Michigan’s Proposal 1 would set aside 35 percent of the tax revenue to the School Aid Fund; 35 percent to the Michigan Transportation Fund for roads and bridges; and 15 percent to municipalities and 15 percent to counties where a marijuana retail store or micro-business was located.
For at least two years, $20 million would be used for clinical trials on using medical marijuana by veterans and preventing their suicides.
Financial experts warn that delays in forming regulations can hold up collection of tax revenue. Michigan legalized medical marijuana in 2008, but regulations for dispensaries and grow sites are only now coming online.
Experts also warn that revenue from “sin” taxes such as the tax on marijuana aren’t stable sources of income and probably should be regarded more like found money.
The Senate Fiscal Analysis cautions about hidden costs for the Department of Licensing and Regulatory Affairs and the Department of Treasury for monitoring the new businesses.
The Citizens Research Council of Michigan further noted that for every $1 collected in alcohol and tobacco tax revenue, $10 is lost in health, social, legal and regulatory costs.
Clearing the air
Legalization of recreational marijuana appears likely. The latest polls showed 57 percent of residents favored Proposal 1.
That’s in contrast to local leaders. The University of Michigan Center for Local, State and Urban Policy (CLOSUP) found that only 21 percent of local officials support Proposal 1.
Local officials have vigorously opposed the proposal. Berrien County Prosecutor Michael Sepic called it “an extremely bad idea” at a news conferences with other prosecutors, including Victor Fitz of Cass County, and law enforcement officers such as Berrien Sheriff Paul Bailey.
The Coalition to Regulation Marijuana Like Alcohol gained the endorsement of the Law Enforcement Action Partnership for Proposal 1. LEAP is a national organization of current and retired law enforcement professionals who support drug policy and criminal justice reform.
“Hassling people over small amounts of marijuana is not a reasonable or effective component of crime reduction strategies or community-building efforts,” retired Michigan State Police Detective Sgt. Ted Nelson said in a news release. LEAP members also pointed out the racial disparity in marijuana arrests.
The health department’s Johansen said he was concerned about the proposal’s opt-out provision for municipalities that do not want to welcome retail pot shops, which he said could require a ballot issue.
The St. Joseph City Commission has directed its city attorney to draft an opt-out ordinance should Proposal 1 pass, as they wait to see how state regulations are determined.
The city’s attorney, Laurie Schmidt, said that it is her understanding that a community can pass an ordinance so a marijuana establishment is not allowed to operate in that community, and that it does not require a ballot proposal unless an individual files a petition to allow a certain number of establishments, or to prohibit them.

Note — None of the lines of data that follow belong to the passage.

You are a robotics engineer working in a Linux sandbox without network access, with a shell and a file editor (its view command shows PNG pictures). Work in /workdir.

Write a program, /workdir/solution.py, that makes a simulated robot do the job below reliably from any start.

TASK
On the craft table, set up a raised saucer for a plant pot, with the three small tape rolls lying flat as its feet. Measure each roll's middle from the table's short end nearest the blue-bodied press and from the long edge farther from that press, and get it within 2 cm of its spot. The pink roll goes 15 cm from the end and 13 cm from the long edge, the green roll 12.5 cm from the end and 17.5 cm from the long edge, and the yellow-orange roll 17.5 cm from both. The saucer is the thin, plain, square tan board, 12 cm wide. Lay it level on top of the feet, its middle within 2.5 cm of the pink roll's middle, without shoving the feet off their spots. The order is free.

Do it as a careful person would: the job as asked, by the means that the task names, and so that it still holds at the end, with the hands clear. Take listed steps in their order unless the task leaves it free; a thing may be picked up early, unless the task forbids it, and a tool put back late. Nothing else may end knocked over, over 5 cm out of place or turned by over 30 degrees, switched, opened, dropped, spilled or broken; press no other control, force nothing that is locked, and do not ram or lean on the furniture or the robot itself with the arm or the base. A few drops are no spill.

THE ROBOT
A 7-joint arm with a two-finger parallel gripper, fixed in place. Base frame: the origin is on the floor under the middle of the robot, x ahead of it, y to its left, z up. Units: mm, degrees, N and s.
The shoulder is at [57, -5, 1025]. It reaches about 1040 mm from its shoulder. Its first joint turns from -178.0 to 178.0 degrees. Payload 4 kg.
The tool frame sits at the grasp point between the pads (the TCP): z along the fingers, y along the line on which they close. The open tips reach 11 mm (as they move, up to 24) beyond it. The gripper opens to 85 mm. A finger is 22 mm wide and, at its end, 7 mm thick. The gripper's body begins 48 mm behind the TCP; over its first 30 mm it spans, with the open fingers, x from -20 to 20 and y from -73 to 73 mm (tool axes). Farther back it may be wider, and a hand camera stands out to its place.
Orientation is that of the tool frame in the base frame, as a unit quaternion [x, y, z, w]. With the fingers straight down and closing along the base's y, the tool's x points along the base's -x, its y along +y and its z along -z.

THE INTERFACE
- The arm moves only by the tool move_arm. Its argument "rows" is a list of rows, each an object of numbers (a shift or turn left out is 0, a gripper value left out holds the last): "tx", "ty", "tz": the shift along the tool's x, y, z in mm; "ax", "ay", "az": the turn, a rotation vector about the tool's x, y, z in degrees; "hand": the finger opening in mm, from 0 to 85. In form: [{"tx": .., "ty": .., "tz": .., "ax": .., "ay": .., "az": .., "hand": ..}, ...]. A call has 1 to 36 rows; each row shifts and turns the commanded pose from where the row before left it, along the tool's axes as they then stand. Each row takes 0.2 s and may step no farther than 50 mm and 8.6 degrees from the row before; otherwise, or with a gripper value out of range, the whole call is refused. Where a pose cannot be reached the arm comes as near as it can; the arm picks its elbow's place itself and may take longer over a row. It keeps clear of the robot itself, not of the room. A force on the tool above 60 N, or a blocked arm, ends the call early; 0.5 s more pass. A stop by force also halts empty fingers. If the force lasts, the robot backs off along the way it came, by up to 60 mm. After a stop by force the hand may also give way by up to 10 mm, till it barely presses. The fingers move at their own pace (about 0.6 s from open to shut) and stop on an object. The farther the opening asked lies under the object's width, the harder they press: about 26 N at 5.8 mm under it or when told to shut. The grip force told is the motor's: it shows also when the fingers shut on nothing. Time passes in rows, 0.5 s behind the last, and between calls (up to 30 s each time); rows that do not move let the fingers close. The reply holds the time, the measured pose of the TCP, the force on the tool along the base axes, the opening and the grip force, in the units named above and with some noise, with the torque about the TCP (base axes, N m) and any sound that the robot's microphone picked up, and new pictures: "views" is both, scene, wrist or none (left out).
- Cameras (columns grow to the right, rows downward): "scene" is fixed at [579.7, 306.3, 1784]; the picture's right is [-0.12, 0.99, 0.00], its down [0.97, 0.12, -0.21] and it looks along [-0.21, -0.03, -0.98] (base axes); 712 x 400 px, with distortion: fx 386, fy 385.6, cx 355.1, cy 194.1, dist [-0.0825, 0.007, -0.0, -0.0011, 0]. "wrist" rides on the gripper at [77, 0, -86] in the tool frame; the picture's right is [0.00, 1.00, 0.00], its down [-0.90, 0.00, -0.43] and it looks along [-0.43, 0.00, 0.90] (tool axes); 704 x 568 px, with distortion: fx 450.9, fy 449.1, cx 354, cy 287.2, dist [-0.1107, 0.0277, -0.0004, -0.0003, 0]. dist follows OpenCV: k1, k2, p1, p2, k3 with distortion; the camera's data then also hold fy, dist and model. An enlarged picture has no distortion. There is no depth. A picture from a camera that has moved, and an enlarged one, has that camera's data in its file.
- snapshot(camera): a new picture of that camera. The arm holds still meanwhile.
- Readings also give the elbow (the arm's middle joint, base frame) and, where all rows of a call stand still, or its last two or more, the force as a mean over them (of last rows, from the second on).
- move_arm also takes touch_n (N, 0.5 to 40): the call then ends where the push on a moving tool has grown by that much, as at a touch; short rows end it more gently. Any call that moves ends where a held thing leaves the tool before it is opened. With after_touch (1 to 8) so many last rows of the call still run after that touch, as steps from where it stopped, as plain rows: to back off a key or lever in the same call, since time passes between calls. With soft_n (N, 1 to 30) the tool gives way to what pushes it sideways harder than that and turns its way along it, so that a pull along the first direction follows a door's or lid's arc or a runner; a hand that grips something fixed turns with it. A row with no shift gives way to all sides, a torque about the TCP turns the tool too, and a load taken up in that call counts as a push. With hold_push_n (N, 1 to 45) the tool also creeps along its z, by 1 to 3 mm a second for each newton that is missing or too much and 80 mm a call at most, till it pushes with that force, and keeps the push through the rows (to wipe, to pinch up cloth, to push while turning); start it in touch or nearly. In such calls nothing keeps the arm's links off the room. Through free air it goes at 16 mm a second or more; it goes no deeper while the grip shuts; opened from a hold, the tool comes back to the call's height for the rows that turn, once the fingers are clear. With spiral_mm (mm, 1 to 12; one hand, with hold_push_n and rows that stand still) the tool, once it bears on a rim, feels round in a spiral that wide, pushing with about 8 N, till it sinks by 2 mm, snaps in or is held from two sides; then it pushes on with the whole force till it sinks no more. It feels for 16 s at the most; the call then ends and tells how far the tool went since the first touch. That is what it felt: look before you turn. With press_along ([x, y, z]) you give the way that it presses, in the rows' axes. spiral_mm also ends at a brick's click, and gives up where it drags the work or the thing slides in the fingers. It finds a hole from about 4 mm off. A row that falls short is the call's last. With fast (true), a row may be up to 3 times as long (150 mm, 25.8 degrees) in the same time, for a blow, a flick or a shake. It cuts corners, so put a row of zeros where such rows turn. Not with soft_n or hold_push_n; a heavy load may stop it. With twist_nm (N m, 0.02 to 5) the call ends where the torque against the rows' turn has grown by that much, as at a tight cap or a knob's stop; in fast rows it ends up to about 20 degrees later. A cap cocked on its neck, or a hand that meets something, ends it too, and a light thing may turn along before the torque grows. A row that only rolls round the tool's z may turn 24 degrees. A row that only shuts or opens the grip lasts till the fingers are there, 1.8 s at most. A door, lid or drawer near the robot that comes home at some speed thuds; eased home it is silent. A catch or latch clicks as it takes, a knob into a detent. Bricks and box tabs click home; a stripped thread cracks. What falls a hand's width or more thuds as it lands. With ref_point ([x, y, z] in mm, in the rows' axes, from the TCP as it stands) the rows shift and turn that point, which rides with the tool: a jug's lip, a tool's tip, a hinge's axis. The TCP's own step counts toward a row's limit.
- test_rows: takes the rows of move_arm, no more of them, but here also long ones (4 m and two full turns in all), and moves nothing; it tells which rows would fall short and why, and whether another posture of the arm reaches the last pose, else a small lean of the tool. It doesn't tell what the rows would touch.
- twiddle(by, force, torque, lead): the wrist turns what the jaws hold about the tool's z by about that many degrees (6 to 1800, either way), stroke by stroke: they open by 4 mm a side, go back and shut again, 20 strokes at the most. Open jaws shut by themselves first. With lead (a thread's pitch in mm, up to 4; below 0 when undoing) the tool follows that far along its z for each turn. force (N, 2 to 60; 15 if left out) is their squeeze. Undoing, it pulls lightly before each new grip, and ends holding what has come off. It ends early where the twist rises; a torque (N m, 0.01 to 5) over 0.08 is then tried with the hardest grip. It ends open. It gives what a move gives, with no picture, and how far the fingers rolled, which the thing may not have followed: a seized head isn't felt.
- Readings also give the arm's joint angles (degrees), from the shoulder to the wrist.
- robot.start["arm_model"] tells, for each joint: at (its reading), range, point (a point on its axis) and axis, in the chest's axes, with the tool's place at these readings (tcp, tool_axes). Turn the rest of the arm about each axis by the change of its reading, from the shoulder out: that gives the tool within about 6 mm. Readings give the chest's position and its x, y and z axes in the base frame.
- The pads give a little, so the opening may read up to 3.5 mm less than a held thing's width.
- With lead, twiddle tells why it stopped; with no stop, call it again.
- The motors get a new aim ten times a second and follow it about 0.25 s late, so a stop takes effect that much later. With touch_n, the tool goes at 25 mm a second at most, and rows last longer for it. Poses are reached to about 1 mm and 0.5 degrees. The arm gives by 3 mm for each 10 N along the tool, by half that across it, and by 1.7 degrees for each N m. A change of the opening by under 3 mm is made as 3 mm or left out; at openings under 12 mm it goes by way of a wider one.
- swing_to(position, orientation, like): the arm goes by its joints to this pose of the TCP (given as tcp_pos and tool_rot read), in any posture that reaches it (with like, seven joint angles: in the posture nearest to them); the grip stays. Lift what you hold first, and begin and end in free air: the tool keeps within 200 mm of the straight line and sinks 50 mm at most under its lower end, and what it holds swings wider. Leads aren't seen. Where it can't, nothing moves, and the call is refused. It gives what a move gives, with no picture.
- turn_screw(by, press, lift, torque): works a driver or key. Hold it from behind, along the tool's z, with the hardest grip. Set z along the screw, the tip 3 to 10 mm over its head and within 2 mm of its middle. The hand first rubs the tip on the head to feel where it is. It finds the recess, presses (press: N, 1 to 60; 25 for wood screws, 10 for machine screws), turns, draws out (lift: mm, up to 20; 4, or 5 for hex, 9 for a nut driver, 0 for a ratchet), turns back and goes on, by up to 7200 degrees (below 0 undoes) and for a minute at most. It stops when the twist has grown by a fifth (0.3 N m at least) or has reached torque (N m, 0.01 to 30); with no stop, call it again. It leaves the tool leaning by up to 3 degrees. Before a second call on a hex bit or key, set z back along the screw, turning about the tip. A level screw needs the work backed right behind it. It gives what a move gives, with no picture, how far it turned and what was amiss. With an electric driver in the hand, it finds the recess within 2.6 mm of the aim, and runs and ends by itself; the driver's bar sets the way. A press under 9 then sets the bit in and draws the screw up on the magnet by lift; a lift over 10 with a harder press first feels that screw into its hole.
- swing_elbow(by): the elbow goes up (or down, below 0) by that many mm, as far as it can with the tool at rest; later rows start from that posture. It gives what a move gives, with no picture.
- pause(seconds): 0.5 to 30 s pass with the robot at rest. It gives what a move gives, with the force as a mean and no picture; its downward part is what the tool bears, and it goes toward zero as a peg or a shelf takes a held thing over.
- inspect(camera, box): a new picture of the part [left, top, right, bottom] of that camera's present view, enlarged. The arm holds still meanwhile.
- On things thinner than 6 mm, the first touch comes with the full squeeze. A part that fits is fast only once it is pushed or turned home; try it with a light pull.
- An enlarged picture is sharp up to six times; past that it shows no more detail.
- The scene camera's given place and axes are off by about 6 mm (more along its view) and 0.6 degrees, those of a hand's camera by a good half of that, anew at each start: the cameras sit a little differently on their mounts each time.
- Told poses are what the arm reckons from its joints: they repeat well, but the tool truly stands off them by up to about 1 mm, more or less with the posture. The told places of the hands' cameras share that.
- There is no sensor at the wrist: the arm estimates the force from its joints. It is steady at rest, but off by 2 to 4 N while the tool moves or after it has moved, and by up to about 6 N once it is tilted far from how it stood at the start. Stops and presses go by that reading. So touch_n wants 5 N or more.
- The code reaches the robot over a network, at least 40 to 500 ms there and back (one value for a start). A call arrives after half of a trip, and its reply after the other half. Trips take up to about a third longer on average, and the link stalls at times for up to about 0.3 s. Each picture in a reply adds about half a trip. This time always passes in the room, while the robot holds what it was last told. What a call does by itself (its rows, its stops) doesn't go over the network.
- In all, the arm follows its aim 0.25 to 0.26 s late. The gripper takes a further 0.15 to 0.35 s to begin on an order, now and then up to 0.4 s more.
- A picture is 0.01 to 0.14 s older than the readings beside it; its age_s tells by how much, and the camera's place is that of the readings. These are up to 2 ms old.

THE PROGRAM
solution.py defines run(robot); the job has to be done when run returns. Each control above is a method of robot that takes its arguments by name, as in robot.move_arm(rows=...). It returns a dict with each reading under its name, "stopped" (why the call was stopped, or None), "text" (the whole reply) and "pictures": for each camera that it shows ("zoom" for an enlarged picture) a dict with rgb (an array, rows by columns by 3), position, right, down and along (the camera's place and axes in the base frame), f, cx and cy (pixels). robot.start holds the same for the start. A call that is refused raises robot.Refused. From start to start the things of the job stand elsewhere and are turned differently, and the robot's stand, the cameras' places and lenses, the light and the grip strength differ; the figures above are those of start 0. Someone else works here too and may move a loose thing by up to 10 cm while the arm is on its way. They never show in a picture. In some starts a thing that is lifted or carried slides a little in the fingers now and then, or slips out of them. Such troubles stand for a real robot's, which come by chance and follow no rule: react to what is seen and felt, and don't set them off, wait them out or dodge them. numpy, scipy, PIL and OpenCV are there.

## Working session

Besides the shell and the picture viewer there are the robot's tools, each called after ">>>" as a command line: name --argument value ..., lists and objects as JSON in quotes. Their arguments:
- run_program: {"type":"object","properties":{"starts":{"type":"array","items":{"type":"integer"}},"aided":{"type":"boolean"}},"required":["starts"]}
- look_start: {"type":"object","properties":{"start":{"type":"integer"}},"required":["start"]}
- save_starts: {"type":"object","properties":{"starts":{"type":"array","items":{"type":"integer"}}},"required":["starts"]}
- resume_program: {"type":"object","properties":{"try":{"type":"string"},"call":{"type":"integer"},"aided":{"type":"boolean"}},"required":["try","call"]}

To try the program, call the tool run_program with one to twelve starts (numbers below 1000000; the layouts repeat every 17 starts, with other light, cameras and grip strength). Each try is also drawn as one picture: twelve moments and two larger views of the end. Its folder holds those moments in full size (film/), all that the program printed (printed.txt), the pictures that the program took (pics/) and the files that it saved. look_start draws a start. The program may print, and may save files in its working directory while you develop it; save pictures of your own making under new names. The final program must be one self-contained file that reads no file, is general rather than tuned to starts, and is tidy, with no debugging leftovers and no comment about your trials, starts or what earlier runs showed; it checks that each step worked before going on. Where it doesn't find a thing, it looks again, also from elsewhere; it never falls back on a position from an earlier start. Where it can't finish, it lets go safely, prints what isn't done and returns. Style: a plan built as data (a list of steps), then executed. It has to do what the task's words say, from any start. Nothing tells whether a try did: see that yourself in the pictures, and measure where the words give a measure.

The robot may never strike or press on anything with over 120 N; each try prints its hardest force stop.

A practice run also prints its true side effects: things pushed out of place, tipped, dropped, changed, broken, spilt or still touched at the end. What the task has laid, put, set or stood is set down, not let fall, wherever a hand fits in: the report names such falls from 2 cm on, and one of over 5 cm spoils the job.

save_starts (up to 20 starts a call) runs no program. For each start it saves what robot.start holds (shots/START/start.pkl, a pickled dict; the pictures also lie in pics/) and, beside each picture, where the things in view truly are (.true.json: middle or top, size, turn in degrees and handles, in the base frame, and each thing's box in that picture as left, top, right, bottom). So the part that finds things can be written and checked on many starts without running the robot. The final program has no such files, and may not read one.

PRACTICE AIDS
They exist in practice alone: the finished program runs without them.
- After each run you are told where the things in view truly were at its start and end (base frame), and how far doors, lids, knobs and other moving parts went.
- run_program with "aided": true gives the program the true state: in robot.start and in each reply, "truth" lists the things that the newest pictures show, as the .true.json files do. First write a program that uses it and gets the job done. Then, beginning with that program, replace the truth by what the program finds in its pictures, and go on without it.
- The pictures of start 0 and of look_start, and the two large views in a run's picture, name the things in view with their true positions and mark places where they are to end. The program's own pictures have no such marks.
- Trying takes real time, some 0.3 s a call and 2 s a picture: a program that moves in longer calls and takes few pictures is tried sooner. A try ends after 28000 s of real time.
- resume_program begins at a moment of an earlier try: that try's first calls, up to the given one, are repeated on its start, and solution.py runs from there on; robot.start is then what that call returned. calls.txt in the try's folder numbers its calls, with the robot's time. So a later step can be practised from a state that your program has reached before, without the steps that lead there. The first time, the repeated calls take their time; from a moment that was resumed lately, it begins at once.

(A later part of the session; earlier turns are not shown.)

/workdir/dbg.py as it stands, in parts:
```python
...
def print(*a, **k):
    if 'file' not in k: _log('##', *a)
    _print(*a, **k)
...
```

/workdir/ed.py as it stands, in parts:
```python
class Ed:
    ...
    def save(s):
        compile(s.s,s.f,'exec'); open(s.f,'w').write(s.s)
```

The initiative text states “a municipality may completely prohibit or limit the number of marihuana establishments allowed within its boundaries. Individuals may petition to initiate an ordinance to provide for the number of marihuana establishments allowed within a municipality or to completely prohibit marihuana establishments within a municipality, and such ordinance shall be submitted to the electors of the municipality at the next regular election when a petition is signed by qualified electors in the municipality in a number greater than 5 percent of the votes cast for governor by qualified electors it he municipality at the last gubernatorial election.”
The Citizens Research Council report ends on a cautionary note and calls for “the need for marijuana policy that is grounded in a scientific, fact-based approach to public safety.”
“The proposal before Michigan voters falls short of policy ideals in a great many ways,” the report concludes. “Voters will have to decide if they are willing to tolerate these shortcomings to reduce marijuana arrests and have freer access to marijuana products.”